"On pourrait sans risque affirmer avoir été quelque part, même si on ne sait pas où."
Paul Auster, L'invention de la solitude

Il faut longtemps se perdre avant d'arriver à l'essentiel. Un long travail de dépouillement est nécessaire. Lieu après lieu, un objet après l'autre, on doit parcourir le réel pour en extraire une cartographie intime en pointillés. Chaque bribe du monde prise en photo a son identité propre, faite de matière et de sens. Chaque image est un rendu du réel en même temps qu'un objet symbolique dont on s'empare et qu'on fait sien.

Quand Blaise photographie des ruines au milieu des Tierras Altas ou les outils et les objets du culte religieux à l'intérieur de la cathédrale de Justo Gallego Martinez, il fait le vide autour, comme on ouvre des poupées russes, abordant les sujets de front, l'un après l'autre, pour ce qu'ils sont. Le dinosaure surgit dans un paysage désert, fait de ciel gris et de pierres, sans âge et sans histoire. Le Christ doré sur un bout de sa croix est arraché du noir par une percée de lumière.
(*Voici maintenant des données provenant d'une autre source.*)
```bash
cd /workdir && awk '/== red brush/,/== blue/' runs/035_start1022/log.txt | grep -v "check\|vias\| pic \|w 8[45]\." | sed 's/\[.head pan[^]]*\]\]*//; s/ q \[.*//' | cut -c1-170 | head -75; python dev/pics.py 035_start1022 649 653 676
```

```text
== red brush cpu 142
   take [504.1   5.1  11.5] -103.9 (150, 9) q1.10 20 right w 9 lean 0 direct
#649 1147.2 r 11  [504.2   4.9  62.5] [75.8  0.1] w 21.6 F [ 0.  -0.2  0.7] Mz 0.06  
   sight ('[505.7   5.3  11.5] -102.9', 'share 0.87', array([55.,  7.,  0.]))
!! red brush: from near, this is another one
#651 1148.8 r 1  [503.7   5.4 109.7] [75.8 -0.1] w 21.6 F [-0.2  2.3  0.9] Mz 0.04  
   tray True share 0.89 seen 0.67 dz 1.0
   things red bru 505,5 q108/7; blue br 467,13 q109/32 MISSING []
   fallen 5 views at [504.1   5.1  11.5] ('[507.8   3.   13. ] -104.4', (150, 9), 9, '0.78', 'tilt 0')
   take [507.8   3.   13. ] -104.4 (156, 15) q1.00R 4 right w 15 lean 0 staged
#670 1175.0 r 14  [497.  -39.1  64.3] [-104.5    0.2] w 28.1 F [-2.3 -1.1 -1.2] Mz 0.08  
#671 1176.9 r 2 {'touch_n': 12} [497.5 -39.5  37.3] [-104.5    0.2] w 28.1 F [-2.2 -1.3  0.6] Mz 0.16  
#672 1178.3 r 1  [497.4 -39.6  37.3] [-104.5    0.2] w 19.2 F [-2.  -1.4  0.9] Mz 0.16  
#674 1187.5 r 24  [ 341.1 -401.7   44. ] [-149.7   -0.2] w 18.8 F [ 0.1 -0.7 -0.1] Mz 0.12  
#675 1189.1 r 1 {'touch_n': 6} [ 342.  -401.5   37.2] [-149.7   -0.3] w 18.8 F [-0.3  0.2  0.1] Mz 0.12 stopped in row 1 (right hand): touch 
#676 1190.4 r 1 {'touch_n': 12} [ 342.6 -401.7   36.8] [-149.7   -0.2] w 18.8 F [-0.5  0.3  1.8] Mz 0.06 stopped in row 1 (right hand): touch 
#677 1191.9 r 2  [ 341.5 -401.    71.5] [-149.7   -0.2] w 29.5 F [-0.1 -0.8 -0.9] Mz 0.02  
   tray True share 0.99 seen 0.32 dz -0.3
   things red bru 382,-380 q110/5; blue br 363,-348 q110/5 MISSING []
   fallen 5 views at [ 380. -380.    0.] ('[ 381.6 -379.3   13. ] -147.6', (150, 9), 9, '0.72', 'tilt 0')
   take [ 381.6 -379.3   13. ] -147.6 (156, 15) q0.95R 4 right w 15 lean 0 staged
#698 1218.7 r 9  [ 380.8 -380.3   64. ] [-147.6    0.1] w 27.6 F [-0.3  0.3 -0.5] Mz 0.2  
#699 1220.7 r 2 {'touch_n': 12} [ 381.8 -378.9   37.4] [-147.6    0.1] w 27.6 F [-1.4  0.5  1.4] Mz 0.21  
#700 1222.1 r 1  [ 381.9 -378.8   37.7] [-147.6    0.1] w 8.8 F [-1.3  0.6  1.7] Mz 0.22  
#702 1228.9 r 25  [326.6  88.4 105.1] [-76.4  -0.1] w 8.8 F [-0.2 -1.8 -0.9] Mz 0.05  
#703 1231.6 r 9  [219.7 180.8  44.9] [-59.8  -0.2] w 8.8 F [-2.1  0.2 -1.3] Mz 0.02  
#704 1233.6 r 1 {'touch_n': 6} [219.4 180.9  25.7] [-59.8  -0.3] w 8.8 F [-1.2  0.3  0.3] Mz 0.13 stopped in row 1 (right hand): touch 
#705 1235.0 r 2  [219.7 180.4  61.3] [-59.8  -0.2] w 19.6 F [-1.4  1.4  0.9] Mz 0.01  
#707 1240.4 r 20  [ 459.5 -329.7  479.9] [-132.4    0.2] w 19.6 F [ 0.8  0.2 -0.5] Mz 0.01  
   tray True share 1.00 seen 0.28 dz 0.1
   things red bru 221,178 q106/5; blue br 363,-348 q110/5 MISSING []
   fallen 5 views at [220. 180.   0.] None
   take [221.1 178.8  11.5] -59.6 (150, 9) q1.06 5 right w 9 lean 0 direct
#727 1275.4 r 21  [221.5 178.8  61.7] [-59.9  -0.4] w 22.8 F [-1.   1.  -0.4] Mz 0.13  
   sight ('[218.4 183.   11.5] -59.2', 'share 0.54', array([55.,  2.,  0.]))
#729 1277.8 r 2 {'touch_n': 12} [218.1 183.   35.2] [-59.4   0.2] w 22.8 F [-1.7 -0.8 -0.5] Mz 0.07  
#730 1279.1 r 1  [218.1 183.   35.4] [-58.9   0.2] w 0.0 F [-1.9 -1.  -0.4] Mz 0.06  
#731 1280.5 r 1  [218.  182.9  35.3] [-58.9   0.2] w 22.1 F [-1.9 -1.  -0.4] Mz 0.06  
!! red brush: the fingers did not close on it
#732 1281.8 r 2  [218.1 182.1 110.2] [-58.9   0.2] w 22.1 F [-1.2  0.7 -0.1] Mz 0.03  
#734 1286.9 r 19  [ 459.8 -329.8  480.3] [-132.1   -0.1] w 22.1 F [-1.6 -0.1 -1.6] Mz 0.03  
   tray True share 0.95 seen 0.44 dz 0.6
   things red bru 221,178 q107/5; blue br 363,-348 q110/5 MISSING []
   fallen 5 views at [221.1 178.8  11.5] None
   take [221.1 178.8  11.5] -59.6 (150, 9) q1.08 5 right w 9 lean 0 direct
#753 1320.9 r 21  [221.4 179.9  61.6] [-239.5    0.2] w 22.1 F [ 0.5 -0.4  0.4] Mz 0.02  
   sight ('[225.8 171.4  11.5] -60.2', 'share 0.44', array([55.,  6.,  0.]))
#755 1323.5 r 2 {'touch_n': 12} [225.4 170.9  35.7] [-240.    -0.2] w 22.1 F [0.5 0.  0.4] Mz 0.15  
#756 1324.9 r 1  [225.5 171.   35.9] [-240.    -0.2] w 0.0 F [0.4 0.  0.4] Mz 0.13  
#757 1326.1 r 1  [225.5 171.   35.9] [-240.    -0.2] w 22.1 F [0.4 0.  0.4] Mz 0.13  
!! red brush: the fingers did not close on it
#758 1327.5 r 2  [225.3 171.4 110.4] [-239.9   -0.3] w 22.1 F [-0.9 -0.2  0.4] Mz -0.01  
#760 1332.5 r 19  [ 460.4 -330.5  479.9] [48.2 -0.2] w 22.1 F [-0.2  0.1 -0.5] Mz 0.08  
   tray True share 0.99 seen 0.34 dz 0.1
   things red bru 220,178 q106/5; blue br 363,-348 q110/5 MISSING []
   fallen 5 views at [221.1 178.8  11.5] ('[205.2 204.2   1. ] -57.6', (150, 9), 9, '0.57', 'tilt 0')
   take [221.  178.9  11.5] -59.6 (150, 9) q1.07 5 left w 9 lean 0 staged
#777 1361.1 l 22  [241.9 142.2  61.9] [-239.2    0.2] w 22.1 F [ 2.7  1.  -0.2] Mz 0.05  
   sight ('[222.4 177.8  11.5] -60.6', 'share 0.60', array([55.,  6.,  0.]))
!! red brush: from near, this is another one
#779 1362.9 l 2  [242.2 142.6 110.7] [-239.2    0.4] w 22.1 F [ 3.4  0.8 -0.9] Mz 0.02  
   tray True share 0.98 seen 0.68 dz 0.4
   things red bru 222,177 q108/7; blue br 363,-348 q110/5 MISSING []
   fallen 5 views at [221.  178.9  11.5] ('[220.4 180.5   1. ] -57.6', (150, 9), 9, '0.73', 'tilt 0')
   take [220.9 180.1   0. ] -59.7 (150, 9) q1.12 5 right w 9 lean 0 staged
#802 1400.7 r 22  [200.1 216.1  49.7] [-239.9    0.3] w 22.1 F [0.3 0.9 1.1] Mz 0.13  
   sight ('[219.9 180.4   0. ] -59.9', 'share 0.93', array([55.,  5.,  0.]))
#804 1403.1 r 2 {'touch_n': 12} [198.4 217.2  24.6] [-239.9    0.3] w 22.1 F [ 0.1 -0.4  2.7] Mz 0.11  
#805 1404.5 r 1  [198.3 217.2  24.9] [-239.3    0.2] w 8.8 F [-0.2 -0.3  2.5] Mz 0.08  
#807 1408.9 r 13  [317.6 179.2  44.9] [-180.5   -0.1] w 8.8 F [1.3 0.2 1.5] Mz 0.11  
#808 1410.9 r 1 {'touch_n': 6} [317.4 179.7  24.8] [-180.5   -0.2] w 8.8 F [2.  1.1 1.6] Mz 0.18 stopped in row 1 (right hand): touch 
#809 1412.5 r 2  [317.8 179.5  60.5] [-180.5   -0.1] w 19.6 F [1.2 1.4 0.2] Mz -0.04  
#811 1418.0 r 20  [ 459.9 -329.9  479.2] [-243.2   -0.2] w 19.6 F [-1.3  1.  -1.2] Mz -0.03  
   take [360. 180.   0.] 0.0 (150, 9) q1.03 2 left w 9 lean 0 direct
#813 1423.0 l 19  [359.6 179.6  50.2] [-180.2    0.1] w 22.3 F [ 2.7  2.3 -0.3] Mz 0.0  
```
De ces images singulières se créé un monde à part entière. Travail hautement improbable quand on sait que le tout n'est jamais à la mesure des éléments qui le constituent, comme si l'on pouvait se tenir chaud dans une couverture en lambeaux. La structure de l'ensemble perd sa capacité à donner un sens à chaque morceau et n'est plus qu'une coquille éclatée de l'intérieur, comme un oeuf après éclosion.

Animée par un nouveau mécanisme, la recherche du photographe forme une méta-architecture capable de résister aux forces qui la composent et la travaillent de l'intérieur pour donner en retour plus d'épaisseur à chaque image. Il lui faut parcourir une longue route, sillonner les terres désolées, arpenter les villages à l'abandon. Cent fois repasser devant une maison en ruine, un cheval, une charrette, un vitrail ou un pot de peinture et se cogner sans cesse dans les murs étriqués du réel. Réaliser un travail à la fois oeuvre et ouvrage: remuer des gravats, porter des briques, entasser des carreaux, marcher des heures sans savoir exactement où se trouve sa place, sans savoir quelle direction suivre. Il lui faut se plier au réel ainsi qu'aux doutes que créent le manque de guide, au concret, à un horizon verrouillé, et toujours chercher le beau et le juste.

A force d'errance et de tâtonnements commencent à apparaître des points de repère dont on se servira pour dessiner la carte du labyrinthe. Les fragments épars, objets photographiés, s'appelent les uns les autres, le vide entre eux devenant le lien qui les unit. Ces derniers châteaux et les pierres qui les portent nous sont remis en mémoire, stèles et ossements sculptés par le temps. Des histoires remontées à la surface, qui n'en finissent pas de se raconter.